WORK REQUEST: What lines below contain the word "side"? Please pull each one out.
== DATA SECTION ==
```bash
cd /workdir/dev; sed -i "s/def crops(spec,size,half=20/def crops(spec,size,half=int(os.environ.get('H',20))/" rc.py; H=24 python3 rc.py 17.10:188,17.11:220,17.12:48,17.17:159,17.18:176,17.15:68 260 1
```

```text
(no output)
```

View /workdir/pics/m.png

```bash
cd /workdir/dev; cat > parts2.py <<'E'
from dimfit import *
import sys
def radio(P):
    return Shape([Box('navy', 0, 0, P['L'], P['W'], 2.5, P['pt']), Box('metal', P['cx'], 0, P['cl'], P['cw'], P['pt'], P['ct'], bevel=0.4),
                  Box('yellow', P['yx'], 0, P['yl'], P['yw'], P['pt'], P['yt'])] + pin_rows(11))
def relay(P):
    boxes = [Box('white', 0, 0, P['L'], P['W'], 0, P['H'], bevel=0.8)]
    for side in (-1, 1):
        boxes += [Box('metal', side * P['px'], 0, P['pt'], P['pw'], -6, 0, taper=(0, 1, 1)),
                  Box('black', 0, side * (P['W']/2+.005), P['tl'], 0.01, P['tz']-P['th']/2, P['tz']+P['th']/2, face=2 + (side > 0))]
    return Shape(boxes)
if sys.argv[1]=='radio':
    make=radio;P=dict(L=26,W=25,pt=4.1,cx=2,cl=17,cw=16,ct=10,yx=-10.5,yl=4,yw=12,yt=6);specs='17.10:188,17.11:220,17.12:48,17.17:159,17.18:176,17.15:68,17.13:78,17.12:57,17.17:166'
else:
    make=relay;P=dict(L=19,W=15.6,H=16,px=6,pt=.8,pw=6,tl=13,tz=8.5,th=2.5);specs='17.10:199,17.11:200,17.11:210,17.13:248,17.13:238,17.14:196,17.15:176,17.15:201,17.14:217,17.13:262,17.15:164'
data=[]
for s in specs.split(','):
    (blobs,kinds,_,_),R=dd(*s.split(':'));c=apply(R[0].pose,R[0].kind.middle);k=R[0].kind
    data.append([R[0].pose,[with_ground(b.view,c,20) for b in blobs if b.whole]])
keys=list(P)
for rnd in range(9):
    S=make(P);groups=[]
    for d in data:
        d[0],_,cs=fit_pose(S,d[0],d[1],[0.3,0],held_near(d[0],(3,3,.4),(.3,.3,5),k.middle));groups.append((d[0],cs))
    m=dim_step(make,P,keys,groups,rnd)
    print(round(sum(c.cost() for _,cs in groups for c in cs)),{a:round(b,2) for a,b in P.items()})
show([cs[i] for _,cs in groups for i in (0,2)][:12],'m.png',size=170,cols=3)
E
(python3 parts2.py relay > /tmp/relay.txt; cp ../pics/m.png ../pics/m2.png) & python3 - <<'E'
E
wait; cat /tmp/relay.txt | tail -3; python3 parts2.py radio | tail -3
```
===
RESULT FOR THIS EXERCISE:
    for side in (-1, 1):
        boxes += [Box('metal', side * P['px'], 0, P['pt'], P['pw'], -6, 0, taper=(0, 1, 1)),
                  Box('black', 0, side * (P['W']/2+.005), P['tl'], 0.01, P['tz']-P['th']/2, P['tz']+P['th']/2, face=2 + (side > 0))]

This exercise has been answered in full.